Lack of Cohesive Vision

With Republicans and Democrats fighting from day one about the ACA, it is not surprising that a cohesive vision did not exist. You can give President Obama some kudos for laying the vision out there, but while the democrats were able to ram the ACA through because of numbers in the House and Senate, they never got buy-in from the Republicans. There is blame on both side of the isles though, as the Republicans also had a choice, and they chose to fight from an absolutist position, rather than trying to make the ACA work. A question to my colleagues in project management, what are the odds of a project succeeding if the project owners are in disagreement over the vision of the project? Right… not very good. From Day One, the stage was set for failure.

Lack of Concrete Requirements

Lack of Cohesive Vision, leads to lack of concrete requirements. When the Republicans were falling on their swords back in September and October of this year, I shook my head. It was clear that they didn’t understand a thing about how projects are run. Regardless of your position on the ACA, trying to cancel it at the last minute was just plain stupid. Millions, if not Billions of dollars were already spent getting ready for it. To just cancel it, or even just postpone it, was impossible. The healthcare industry does not have an on/off switch. The complexities of healthcare administration would require at least a year to back out all the changes that were put in. There were system changes, benefit plans, communications, market analysis, provider contracts and so much more that would need to change before you could just turn off the ACA.

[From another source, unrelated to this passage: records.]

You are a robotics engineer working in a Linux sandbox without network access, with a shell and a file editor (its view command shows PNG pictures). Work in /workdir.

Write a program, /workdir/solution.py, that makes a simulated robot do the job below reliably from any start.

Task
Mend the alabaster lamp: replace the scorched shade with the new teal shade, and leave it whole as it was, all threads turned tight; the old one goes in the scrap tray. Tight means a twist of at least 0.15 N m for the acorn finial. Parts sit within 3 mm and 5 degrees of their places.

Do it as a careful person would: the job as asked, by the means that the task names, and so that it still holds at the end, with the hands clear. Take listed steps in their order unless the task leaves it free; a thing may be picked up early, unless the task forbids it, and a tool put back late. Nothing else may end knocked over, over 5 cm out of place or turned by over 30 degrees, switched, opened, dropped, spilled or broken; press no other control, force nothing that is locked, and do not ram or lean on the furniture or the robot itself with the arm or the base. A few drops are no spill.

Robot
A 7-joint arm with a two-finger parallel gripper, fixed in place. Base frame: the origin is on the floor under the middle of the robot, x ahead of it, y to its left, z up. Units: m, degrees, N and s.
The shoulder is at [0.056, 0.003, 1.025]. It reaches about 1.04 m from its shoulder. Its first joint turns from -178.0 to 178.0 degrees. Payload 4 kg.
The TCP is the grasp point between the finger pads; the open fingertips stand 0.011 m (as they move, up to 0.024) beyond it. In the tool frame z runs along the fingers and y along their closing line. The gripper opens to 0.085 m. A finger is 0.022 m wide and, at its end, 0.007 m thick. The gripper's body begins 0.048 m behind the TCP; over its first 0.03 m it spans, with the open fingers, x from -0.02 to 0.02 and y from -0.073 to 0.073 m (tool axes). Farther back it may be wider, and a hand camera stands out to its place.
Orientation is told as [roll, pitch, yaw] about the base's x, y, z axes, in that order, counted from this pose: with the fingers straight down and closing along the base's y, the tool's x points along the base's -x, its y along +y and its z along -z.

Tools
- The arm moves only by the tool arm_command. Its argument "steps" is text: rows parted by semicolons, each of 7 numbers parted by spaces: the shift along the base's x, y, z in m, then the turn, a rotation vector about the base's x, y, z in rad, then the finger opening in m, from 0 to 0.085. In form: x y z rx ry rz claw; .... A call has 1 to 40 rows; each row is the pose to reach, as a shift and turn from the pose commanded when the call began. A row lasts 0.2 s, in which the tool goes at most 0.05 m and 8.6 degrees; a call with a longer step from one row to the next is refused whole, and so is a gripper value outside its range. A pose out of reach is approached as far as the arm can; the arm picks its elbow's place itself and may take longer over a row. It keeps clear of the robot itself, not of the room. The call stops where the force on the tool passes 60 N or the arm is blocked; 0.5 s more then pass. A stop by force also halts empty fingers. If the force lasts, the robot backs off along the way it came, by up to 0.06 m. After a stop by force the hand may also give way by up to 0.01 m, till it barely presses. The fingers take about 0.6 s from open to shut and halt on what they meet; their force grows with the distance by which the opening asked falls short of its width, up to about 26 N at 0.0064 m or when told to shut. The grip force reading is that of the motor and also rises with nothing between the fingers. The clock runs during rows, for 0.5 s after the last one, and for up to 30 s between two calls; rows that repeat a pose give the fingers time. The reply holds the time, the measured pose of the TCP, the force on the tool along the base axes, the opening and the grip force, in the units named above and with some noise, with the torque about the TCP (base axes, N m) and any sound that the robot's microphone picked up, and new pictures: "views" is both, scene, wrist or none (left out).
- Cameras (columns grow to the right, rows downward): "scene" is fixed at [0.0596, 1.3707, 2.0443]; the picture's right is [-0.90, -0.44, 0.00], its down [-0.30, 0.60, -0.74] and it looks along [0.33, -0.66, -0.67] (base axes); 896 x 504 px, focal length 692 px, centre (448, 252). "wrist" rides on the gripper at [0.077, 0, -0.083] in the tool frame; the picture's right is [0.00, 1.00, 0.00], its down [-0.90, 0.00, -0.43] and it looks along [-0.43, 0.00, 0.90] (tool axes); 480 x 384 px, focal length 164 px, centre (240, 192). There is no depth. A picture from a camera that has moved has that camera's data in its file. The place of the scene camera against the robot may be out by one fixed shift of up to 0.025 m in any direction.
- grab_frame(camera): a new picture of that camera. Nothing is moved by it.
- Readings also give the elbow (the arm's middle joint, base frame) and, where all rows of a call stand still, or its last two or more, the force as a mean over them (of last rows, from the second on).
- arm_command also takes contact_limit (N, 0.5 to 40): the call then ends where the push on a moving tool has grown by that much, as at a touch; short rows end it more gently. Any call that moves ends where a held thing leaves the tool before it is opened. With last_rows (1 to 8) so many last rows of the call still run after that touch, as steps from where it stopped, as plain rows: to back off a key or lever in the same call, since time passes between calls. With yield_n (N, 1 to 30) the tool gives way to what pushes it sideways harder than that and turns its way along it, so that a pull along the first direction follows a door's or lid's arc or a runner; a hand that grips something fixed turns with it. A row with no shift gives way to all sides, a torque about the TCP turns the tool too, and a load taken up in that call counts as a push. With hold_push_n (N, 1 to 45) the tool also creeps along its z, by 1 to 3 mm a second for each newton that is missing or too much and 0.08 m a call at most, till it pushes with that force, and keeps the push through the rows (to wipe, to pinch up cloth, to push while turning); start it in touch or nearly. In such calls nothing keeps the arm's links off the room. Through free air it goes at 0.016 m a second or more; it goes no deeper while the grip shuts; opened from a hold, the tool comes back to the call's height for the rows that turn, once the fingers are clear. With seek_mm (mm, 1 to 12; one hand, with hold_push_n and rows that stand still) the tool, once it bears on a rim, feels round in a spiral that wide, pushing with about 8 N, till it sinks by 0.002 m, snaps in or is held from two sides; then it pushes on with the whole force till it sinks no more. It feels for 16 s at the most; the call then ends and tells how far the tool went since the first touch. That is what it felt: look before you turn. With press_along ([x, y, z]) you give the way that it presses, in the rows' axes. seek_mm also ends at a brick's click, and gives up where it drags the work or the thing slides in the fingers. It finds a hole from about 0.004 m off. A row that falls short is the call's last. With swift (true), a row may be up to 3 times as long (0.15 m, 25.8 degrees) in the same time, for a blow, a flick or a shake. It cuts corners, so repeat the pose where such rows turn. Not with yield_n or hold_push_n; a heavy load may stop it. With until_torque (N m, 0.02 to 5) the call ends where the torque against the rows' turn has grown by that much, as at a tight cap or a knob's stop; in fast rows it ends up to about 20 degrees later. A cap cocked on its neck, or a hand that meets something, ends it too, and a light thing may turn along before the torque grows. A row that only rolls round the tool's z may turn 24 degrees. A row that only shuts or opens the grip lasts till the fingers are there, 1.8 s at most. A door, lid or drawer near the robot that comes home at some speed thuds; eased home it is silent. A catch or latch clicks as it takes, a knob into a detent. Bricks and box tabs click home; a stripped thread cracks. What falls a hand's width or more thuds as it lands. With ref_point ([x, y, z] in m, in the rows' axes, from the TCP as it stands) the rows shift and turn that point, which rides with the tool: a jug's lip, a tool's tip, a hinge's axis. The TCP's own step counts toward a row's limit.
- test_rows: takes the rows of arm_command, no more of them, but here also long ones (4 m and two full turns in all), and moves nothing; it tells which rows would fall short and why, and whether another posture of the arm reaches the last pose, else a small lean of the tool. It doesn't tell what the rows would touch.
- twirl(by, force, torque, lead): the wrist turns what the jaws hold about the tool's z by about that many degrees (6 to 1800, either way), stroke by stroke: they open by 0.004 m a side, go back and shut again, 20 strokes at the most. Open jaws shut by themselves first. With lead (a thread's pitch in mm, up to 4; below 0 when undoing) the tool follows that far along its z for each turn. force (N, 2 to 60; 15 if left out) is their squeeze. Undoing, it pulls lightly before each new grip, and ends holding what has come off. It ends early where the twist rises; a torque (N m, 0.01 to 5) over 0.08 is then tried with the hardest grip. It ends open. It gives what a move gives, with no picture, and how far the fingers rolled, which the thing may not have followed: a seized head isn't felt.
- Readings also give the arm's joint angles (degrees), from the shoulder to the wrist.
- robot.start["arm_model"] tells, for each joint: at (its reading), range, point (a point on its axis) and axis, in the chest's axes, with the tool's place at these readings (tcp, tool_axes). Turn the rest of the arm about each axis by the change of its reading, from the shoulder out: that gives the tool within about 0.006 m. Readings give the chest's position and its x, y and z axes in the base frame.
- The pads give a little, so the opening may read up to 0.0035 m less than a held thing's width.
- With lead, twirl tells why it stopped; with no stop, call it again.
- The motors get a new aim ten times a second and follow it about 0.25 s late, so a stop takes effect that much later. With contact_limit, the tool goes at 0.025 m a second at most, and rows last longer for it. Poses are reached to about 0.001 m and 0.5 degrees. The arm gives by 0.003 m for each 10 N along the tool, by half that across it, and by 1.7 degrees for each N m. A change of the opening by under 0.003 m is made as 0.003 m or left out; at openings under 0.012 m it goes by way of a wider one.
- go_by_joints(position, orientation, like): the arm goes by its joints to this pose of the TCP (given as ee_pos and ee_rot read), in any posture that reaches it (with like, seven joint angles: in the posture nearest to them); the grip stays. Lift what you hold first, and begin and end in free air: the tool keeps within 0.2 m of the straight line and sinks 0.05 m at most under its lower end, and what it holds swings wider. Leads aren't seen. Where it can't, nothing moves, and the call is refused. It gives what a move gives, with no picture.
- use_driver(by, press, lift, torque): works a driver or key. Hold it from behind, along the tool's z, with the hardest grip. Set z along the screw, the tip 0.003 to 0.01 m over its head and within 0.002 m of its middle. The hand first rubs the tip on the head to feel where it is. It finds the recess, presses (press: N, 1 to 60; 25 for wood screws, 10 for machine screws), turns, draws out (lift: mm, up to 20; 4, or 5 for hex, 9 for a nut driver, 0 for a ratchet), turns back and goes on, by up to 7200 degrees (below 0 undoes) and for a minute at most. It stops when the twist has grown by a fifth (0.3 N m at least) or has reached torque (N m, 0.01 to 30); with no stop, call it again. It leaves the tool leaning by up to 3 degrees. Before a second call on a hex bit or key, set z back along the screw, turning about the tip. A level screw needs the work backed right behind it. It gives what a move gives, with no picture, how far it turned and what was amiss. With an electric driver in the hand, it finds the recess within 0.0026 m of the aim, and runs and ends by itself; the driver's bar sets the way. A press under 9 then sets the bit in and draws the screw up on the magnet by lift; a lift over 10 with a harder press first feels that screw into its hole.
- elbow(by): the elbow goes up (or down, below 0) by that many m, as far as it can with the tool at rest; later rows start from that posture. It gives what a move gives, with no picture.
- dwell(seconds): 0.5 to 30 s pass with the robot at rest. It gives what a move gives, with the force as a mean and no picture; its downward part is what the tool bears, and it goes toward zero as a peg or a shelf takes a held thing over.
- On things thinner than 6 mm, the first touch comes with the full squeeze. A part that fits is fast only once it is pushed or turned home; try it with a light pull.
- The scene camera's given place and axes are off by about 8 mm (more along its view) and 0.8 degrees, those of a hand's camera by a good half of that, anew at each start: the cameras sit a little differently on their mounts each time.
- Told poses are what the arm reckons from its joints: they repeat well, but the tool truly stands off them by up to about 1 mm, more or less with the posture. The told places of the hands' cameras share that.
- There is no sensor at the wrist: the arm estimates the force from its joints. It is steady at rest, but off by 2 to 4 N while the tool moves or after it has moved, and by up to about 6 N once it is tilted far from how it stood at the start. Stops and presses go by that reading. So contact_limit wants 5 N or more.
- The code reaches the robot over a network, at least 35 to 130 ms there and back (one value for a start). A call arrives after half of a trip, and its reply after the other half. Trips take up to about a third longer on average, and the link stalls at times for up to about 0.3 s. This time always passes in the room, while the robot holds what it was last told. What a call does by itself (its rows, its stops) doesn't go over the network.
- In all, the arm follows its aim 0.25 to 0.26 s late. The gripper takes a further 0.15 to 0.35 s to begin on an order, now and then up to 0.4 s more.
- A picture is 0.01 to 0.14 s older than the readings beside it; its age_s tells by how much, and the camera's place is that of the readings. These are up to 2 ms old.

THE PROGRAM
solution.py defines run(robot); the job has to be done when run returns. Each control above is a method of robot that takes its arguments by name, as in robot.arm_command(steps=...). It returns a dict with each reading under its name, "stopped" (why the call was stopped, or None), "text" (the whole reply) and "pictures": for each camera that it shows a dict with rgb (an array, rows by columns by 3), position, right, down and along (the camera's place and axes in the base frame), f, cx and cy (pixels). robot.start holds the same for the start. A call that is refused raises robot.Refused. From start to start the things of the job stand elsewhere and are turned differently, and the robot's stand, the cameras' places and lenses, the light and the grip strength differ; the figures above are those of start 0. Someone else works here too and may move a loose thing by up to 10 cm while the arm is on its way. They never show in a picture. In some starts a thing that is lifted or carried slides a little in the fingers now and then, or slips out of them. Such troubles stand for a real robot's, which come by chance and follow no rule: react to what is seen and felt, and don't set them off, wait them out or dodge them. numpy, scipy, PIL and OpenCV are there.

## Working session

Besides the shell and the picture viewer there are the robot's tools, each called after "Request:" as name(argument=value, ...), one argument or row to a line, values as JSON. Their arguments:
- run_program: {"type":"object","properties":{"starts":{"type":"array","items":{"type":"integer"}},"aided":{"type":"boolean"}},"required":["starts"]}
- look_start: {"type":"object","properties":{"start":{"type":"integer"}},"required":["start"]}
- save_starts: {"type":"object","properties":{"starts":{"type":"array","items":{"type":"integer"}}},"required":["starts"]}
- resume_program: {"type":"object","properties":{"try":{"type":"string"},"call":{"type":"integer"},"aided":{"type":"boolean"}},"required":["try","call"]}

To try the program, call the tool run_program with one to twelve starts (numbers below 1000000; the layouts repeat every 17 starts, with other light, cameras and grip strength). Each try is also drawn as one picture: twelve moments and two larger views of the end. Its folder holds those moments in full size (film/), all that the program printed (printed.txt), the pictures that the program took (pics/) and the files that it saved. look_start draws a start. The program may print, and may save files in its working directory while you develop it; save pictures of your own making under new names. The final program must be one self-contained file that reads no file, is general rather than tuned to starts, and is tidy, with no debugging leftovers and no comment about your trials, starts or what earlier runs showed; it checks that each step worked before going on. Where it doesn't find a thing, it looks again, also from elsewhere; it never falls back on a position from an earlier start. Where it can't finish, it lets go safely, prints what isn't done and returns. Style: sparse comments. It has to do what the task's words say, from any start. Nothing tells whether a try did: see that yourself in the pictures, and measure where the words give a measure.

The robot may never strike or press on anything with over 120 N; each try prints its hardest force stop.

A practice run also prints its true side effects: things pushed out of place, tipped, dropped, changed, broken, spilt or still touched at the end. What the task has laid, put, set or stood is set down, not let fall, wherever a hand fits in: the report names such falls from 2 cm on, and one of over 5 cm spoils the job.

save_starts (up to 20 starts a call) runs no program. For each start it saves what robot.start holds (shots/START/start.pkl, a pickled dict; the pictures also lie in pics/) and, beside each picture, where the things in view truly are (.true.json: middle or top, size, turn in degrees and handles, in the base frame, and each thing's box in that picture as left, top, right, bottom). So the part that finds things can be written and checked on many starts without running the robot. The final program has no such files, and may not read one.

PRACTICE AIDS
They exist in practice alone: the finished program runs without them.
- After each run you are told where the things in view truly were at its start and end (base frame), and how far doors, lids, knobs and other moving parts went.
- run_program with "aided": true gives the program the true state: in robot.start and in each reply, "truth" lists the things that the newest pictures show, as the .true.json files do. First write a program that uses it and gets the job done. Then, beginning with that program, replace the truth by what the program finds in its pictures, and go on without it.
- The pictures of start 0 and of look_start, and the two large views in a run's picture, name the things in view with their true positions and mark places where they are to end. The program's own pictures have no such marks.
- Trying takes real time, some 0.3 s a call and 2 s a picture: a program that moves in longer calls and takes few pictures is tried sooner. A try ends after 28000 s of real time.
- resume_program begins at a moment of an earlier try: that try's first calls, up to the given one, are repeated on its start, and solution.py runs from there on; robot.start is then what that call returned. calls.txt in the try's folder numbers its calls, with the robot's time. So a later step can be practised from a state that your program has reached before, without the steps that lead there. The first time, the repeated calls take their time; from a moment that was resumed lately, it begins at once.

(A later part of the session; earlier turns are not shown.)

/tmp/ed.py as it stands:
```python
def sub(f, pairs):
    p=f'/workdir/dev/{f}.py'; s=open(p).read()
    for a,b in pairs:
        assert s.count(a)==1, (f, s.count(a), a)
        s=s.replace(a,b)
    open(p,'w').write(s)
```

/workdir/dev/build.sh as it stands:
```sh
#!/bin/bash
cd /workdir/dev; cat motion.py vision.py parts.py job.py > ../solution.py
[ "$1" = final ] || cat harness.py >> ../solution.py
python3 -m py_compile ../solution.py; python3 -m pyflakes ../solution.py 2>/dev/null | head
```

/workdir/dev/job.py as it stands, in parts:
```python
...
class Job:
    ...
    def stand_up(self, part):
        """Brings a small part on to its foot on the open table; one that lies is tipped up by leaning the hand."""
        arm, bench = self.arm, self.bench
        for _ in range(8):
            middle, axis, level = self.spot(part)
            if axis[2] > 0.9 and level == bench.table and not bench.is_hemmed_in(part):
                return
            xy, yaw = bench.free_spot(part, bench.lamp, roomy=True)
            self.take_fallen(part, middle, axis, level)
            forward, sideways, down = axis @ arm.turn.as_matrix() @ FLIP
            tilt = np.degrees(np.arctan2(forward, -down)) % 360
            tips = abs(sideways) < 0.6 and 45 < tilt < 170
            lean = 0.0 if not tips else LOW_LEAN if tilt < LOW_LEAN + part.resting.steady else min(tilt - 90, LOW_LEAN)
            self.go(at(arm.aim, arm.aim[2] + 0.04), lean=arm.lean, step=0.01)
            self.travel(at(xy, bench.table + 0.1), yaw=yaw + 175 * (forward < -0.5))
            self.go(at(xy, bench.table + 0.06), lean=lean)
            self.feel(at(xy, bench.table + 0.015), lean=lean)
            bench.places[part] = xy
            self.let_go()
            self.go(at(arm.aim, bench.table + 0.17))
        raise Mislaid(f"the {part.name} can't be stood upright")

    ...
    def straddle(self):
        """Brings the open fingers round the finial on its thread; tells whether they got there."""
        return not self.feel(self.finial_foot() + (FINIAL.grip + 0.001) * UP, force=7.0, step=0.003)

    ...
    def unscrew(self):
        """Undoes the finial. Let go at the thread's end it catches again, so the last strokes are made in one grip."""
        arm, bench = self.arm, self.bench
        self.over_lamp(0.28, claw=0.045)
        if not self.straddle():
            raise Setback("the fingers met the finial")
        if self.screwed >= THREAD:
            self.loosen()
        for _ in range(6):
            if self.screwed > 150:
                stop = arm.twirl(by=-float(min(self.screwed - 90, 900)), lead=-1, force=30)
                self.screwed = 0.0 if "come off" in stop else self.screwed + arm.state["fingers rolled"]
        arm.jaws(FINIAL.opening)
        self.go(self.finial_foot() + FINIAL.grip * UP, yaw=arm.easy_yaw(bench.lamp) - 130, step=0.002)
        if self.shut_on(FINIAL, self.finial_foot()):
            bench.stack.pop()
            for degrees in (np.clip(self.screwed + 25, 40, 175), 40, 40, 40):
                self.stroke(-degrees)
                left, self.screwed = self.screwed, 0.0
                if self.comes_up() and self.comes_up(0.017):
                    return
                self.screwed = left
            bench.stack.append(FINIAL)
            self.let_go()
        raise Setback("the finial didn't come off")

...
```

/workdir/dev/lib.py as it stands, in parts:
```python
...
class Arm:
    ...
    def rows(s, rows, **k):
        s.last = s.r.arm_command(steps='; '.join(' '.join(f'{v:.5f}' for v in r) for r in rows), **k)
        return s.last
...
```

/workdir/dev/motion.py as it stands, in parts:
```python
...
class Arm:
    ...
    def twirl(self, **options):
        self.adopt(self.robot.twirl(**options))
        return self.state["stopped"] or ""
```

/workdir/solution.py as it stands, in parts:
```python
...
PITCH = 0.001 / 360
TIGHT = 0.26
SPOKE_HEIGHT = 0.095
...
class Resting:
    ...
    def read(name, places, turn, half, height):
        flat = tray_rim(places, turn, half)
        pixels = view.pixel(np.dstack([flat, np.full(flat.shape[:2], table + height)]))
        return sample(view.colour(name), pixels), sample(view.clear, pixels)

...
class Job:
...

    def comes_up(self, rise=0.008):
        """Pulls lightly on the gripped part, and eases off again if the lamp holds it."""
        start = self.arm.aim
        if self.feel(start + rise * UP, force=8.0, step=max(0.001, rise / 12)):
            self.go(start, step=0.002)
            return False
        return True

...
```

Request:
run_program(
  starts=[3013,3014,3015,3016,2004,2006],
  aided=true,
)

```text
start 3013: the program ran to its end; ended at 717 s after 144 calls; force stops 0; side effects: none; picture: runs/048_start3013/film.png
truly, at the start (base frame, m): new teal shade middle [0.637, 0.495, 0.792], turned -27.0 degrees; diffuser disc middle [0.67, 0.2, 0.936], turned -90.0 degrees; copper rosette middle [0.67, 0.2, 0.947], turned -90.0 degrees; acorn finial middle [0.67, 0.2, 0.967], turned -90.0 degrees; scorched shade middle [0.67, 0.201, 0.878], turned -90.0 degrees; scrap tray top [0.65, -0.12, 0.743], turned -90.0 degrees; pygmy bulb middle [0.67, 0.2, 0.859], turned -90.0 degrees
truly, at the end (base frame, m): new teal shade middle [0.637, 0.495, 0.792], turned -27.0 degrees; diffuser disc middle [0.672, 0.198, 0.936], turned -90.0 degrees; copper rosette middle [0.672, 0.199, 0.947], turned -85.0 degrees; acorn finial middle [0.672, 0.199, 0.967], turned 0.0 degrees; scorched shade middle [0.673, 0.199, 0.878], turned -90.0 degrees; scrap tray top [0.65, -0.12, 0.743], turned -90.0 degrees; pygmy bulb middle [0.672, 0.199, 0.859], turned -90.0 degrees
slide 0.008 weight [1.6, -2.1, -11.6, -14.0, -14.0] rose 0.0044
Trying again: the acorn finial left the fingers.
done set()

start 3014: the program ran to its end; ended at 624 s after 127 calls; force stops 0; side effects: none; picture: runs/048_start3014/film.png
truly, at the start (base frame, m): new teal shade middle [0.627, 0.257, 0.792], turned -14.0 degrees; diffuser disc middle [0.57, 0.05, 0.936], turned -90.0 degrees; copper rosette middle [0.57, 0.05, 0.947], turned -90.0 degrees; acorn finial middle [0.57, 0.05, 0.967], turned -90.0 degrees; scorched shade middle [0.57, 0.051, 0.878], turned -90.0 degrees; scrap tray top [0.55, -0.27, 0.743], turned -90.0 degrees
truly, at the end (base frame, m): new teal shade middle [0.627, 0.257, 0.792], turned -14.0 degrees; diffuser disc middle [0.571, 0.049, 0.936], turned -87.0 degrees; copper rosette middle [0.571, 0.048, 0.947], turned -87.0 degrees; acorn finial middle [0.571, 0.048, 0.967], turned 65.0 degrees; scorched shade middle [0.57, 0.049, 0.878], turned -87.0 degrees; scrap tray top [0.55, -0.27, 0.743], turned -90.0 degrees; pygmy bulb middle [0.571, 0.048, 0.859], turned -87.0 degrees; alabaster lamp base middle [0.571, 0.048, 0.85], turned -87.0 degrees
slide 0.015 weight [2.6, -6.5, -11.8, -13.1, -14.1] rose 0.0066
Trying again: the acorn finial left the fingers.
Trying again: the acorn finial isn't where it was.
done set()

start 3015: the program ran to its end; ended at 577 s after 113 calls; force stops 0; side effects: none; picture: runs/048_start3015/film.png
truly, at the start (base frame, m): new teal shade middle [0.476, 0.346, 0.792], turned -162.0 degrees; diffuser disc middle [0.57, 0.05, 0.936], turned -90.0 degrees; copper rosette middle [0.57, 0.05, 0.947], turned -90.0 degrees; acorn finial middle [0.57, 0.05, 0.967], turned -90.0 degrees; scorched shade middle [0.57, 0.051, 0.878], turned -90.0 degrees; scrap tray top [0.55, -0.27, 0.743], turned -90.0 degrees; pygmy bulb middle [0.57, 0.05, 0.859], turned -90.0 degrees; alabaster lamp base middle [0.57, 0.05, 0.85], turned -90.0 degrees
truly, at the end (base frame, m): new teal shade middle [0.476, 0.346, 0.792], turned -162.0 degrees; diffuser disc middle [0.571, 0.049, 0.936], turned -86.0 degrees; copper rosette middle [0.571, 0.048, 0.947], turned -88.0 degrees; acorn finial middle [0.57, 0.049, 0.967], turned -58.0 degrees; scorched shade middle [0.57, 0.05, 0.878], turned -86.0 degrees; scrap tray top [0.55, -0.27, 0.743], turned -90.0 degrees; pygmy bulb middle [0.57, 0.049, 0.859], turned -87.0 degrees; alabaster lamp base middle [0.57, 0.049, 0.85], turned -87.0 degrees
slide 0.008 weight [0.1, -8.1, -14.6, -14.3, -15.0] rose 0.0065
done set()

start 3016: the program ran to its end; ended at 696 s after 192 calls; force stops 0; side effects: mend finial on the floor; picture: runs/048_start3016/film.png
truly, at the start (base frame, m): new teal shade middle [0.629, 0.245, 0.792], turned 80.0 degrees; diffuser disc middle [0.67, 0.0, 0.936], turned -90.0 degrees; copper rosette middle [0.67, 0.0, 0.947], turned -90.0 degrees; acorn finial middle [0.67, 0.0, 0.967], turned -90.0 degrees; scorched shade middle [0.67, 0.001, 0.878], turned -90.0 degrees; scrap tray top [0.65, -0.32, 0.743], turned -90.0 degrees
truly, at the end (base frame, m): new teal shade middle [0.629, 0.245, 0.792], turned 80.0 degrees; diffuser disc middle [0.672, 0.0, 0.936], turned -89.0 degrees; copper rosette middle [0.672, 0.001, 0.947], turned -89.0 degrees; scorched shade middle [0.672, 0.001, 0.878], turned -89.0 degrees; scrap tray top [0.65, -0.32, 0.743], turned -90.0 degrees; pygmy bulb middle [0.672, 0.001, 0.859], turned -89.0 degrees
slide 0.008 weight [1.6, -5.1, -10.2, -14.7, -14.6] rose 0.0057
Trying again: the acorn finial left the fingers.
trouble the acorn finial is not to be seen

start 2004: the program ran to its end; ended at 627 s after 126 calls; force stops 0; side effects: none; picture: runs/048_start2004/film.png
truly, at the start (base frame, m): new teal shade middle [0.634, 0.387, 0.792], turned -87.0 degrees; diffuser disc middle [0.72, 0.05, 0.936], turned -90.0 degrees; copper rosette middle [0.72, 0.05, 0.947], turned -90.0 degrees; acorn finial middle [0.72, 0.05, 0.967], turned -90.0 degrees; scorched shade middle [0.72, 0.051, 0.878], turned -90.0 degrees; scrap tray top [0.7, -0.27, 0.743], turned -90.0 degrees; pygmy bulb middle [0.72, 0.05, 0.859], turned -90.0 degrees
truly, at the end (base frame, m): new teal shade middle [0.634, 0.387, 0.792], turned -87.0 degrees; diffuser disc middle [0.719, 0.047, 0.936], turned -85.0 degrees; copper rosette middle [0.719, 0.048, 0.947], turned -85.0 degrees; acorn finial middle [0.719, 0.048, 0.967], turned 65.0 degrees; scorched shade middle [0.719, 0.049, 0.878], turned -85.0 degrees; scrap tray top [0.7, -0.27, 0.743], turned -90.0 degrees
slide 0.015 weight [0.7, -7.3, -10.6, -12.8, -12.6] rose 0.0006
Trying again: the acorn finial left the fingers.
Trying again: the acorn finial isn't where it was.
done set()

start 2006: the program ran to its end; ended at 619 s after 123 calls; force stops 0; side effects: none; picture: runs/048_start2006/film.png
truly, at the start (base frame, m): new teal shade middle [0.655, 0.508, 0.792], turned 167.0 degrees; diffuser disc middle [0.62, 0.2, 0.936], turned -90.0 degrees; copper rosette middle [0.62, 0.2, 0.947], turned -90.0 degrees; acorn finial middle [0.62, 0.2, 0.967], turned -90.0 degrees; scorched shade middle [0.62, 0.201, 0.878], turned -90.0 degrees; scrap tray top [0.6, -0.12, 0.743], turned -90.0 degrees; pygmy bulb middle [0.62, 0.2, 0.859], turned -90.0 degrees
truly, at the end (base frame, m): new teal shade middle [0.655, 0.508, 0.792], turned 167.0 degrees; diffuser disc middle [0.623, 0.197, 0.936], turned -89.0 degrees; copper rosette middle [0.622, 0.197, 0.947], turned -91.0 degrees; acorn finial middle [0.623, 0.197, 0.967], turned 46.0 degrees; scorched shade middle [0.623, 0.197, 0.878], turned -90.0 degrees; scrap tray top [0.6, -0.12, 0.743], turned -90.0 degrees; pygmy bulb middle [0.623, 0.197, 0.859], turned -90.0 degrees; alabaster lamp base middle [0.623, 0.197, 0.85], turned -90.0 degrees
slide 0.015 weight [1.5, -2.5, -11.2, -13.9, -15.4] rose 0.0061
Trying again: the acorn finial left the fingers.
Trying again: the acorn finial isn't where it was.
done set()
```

The infighting over the past two years caused changes to the requirements that the healthcare industry had to try to accommodate. Another question to my project management colleagues, what are the odds of a project succeeding if the requirements are continuously changing up to the date of implementation? Again… not very good. If the Republicans had a clue about how healthcare really worked, they would have just kept their mouths shut and waited for the ACA to implode.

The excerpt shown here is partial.